It has been so long since I've had a tuna sandwich.
I can't eat pre-made tuna sandwiches, the kind you find in bakeries or delicatessens, because their tuna is usually mixed with onions and I HATE onions. HATE. Yes, I know onions are an important ingredient in most Chinese dishes and feature prominently in Italian cuisine. And yes, I partake of both types of foods on a fairly regular basis, especially Chinese, as I happen to be Chinese. But I refuse to eat onions.
"A few of them won't kill you," a friend has been known to comment. Hah! MUCH YOU KNOW.
So now I have my own home with my own kitchen (and running water! -- always a plus) and my own dining table. I still don't have a gas tank, that's on the To-Do list, so I haven't started cooking, but I've been making sandwiches to bring to work with me. There's nothing like munching on your very own yummy sandwich to start the day.
Last week was Ham-and-Cheese sandwich week; this week is Tuna week.
On the first day of the endeavour I realised that although I had finally remembered to buy a knife, I had completely forgotten the accompanying chopping board and so couldn't cut my tomatoes. (Or I could have, with probably a bit more mess.) And when I went to wash the lettuce leaves, I discovered I had forgotten the need for a colander with which to drain the water from my poor drowned lettuce. D'oh.
Knife-buying is not as straightforward a process as you might think it is. You go to the store with but one thought: I need a knife. Then you find the aisle with cutlery and kitchen implements and there are about a billion types of knives: paring knives, utility knives, chef's knives, bread knives, carving knives, slicing knives, and God knows what else. It's just like when you go to Starbucks and you just want a coffee. There is no such thing as "just a coffee". Apparently there's also no such thing as "just a knife", either.
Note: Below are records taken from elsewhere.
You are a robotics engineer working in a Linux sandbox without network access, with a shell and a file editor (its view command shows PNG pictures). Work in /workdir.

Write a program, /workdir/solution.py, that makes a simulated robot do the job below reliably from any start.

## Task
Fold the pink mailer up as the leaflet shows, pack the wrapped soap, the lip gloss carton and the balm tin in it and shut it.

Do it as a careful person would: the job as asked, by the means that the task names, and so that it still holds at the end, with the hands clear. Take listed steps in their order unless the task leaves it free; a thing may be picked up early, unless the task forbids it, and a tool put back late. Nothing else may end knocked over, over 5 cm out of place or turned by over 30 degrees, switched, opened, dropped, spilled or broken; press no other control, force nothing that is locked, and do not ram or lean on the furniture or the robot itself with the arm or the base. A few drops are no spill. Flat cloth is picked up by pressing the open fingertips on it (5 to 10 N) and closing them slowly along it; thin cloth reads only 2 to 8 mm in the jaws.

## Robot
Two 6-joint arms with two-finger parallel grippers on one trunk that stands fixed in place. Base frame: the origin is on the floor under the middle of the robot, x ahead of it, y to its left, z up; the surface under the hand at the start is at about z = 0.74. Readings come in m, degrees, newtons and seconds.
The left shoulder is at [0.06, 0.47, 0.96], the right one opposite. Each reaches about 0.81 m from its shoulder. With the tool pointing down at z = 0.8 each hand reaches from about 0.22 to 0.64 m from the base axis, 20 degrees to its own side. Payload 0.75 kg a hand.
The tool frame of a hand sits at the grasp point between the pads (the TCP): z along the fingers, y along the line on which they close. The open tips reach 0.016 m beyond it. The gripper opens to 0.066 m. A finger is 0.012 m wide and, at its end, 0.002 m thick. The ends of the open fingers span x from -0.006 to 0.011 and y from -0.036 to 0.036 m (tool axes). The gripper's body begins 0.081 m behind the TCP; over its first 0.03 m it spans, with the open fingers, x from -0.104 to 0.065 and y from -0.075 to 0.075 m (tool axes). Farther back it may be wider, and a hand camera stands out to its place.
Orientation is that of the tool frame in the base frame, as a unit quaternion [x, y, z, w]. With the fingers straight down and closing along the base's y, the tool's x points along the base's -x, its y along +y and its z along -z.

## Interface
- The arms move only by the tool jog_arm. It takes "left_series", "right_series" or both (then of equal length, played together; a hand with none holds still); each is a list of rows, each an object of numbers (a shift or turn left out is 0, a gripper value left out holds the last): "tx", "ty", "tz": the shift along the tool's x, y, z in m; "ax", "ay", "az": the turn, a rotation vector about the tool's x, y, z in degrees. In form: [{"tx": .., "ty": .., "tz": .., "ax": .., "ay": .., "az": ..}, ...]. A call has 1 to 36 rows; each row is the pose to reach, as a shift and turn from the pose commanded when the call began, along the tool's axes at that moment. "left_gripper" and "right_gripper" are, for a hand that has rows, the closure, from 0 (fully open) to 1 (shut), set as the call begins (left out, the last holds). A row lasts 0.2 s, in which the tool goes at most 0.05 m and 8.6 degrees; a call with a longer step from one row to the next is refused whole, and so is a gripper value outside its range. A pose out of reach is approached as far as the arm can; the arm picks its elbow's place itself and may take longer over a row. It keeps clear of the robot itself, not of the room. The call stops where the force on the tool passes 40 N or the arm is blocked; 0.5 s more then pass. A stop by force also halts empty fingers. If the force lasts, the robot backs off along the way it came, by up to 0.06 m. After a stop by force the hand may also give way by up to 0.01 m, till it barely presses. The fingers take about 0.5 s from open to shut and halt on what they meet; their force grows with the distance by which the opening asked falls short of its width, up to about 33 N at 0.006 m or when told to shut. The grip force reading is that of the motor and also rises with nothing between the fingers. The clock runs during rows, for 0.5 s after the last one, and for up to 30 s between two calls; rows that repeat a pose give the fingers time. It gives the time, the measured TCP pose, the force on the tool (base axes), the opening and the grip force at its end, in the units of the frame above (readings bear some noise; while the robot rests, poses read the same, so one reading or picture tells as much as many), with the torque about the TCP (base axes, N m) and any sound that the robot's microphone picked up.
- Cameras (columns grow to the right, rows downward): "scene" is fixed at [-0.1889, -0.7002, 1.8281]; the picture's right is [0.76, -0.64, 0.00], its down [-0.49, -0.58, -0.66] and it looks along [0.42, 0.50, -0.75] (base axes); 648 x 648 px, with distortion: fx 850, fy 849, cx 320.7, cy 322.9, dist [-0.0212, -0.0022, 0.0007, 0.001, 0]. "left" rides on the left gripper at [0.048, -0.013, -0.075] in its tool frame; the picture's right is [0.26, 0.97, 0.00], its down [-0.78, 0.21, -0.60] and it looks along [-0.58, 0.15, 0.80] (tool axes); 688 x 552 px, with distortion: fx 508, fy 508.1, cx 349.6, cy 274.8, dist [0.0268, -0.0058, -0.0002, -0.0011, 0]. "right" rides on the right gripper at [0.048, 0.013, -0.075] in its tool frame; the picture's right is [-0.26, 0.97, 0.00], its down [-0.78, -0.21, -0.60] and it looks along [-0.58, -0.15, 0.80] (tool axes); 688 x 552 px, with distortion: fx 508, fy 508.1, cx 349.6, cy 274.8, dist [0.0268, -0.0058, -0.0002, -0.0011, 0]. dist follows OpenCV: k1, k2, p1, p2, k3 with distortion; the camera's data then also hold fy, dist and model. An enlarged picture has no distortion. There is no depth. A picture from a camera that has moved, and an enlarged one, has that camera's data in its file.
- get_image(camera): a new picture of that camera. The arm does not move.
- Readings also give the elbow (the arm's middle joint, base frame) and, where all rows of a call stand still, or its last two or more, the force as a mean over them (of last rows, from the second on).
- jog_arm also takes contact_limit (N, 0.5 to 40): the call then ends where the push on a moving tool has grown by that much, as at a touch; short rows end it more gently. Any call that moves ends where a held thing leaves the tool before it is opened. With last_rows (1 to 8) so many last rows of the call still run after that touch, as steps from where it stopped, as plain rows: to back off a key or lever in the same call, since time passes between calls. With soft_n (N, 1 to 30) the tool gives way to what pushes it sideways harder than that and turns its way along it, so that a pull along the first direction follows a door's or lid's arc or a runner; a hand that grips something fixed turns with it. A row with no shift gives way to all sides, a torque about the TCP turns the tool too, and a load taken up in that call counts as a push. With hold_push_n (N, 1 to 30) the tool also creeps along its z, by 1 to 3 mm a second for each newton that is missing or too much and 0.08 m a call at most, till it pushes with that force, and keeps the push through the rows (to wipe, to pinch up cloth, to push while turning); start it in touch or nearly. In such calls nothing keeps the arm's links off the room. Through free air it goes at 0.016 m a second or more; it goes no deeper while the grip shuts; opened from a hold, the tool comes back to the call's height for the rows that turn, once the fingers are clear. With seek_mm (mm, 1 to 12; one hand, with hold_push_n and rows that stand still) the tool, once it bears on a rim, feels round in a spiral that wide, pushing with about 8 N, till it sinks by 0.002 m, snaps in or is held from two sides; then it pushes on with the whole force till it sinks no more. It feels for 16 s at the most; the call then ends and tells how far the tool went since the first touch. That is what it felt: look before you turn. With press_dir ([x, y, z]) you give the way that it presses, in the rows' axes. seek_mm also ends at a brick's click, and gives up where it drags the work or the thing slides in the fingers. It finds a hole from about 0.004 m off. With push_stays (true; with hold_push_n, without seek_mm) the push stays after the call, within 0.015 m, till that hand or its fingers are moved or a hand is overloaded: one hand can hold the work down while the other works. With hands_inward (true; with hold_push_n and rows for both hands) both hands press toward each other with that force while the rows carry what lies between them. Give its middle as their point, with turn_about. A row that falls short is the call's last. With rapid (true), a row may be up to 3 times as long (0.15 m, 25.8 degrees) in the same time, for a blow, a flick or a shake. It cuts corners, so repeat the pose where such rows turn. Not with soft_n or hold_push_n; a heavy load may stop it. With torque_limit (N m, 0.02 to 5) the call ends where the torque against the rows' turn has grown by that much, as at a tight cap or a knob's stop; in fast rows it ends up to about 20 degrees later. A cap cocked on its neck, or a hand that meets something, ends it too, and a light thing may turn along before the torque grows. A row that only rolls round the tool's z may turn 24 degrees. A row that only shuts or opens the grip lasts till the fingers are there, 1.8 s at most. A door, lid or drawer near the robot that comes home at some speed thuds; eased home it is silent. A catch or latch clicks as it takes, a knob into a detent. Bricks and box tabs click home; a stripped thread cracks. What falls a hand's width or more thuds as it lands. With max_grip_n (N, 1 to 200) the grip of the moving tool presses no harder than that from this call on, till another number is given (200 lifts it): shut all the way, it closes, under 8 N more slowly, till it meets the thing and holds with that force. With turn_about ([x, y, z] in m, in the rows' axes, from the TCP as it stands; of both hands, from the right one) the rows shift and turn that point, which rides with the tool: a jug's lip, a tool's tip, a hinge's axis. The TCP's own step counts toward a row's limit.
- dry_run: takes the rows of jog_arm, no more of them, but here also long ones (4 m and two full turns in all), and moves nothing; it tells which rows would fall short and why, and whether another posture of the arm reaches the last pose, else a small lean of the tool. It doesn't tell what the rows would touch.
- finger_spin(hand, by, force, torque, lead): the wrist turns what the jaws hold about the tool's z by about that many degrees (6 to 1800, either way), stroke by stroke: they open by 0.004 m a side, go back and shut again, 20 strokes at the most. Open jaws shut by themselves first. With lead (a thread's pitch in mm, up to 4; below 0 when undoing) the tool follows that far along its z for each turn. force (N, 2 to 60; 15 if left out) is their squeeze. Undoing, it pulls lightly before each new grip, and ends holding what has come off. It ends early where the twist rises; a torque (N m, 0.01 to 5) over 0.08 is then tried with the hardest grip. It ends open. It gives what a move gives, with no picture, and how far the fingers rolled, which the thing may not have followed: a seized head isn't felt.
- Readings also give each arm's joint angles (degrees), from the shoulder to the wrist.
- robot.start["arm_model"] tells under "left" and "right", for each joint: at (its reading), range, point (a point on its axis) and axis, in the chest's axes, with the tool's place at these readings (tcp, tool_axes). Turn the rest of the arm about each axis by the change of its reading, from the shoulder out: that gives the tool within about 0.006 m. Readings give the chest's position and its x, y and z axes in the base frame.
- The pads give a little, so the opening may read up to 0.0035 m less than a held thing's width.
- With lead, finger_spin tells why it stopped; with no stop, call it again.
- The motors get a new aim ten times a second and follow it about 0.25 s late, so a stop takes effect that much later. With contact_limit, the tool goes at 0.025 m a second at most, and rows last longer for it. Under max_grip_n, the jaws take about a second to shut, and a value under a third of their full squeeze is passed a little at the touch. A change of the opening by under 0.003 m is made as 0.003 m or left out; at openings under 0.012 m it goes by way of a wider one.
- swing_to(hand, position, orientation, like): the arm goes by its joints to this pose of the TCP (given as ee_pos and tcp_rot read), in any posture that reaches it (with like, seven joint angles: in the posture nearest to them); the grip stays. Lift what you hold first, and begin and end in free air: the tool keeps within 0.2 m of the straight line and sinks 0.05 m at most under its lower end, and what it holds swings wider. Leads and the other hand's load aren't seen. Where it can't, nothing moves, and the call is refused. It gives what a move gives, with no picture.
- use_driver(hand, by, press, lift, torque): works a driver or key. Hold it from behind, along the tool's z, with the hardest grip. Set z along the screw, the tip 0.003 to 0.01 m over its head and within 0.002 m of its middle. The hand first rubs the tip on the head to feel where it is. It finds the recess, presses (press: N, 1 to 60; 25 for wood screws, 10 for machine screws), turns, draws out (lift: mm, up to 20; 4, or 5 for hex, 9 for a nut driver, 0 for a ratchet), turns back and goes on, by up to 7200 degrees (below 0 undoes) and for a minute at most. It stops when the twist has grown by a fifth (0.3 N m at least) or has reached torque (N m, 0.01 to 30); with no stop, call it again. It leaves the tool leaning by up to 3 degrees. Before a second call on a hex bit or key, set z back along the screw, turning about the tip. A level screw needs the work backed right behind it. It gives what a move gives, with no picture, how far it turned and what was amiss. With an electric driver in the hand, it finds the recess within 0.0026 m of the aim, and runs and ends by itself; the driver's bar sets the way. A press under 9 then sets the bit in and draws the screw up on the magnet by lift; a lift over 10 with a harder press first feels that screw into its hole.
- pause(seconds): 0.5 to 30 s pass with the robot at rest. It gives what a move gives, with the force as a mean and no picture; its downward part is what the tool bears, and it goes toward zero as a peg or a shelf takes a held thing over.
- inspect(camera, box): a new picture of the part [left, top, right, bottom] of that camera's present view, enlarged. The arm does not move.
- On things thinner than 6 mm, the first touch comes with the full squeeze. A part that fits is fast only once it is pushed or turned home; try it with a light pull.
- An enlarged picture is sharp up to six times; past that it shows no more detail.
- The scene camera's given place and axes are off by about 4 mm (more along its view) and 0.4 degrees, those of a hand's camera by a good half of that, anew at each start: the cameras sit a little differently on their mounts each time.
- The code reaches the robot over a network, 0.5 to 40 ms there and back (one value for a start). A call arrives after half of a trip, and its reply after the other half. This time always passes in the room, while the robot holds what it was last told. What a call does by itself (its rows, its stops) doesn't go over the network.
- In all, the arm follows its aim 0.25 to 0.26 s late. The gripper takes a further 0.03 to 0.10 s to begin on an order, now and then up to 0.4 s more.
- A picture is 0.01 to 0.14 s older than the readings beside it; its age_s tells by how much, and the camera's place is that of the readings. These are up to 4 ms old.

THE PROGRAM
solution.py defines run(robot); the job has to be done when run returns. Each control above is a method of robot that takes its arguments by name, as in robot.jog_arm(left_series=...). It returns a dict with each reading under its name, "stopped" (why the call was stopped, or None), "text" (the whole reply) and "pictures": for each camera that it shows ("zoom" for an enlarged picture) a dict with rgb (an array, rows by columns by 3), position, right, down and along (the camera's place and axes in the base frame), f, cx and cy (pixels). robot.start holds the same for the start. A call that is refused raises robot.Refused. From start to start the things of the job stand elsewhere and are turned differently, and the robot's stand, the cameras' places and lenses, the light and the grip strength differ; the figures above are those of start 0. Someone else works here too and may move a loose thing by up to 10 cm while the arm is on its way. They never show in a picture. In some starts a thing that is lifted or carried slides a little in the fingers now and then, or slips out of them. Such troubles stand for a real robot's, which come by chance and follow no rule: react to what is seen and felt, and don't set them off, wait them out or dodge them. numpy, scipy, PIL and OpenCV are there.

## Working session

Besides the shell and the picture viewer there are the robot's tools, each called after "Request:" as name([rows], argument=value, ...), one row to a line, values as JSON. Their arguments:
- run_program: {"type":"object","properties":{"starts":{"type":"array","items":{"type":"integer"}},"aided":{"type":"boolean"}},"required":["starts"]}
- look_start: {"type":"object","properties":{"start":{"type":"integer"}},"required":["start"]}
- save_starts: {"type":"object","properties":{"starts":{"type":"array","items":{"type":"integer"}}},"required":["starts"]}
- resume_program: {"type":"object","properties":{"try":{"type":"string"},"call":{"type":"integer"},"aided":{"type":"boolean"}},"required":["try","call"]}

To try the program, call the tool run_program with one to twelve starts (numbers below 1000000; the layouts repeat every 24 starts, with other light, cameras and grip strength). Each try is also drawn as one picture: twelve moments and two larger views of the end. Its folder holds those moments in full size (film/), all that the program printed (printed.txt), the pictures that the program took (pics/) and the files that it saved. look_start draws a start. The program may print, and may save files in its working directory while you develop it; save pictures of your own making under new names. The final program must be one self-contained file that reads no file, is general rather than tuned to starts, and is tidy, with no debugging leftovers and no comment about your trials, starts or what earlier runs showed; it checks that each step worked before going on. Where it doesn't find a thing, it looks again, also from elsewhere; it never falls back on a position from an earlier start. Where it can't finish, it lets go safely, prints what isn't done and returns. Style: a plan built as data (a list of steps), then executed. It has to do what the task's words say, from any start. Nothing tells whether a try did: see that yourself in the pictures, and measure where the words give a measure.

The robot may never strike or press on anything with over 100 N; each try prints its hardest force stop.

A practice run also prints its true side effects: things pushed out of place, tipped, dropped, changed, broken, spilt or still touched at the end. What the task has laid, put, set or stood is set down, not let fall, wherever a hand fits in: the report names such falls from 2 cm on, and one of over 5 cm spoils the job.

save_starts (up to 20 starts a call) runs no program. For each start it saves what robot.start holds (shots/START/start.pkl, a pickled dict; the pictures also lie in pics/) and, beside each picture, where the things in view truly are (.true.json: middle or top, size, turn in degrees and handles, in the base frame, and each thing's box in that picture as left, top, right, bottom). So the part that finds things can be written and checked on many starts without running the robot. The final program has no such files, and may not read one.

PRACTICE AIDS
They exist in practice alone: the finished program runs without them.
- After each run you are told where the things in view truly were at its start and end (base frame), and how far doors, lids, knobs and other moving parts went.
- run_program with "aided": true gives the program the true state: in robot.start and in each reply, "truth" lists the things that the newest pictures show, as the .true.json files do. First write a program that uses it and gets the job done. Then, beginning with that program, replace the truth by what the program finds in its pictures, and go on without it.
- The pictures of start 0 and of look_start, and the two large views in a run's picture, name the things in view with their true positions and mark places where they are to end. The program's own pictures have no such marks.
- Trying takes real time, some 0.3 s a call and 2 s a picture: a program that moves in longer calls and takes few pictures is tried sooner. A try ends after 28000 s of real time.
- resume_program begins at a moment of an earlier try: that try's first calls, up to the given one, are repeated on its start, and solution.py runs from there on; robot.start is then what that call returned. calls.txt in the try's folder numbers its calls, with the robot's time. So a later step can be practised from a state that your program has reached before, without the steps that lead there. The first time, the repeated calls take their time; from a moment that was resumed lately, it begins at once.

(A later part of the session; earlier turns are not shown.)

After going through a bout of knife anxiety (I am buying something I'm going to be using in my kitchen for years to come and what if I buy the wrong knife and can't cut the things I need to cut to cook the food I need to cook to eat the food I need to eat? How will I survive?), I finally got my knife. Only to discover, when I reached home, that I had no chopping board. Which necessitated another trip to the store a few days later: yay, more shopping! Fortunately, a chopping board is a chopping board. All I had to decide was whether I wanted it made of wood or plastic; no agonising necessary!
Hence, last night I was finally able to dice some baby carrots to add to my tuna. Tuna + carrots + mayonnaise + NO ONIONS = hella winning combination, if you ask me. With extra leafiness provided by the lettuce, an abundance of fresh crunchy veggie goodness which you can never find in store-bought sandwiches. I love me veggies, even though I am carnivorous. Real sandwiches have veggies.
Mom used to pack food for me to bring to school, but in all my years of working I can barely remember packing anything from home to bring to the office. It's really great that when I'm hungry I can reach out and my sandwich is there, right there, and it's ALL MINE: made by me, with all the ingredients I love the most, and NO ONIONS. What more could a person ask for?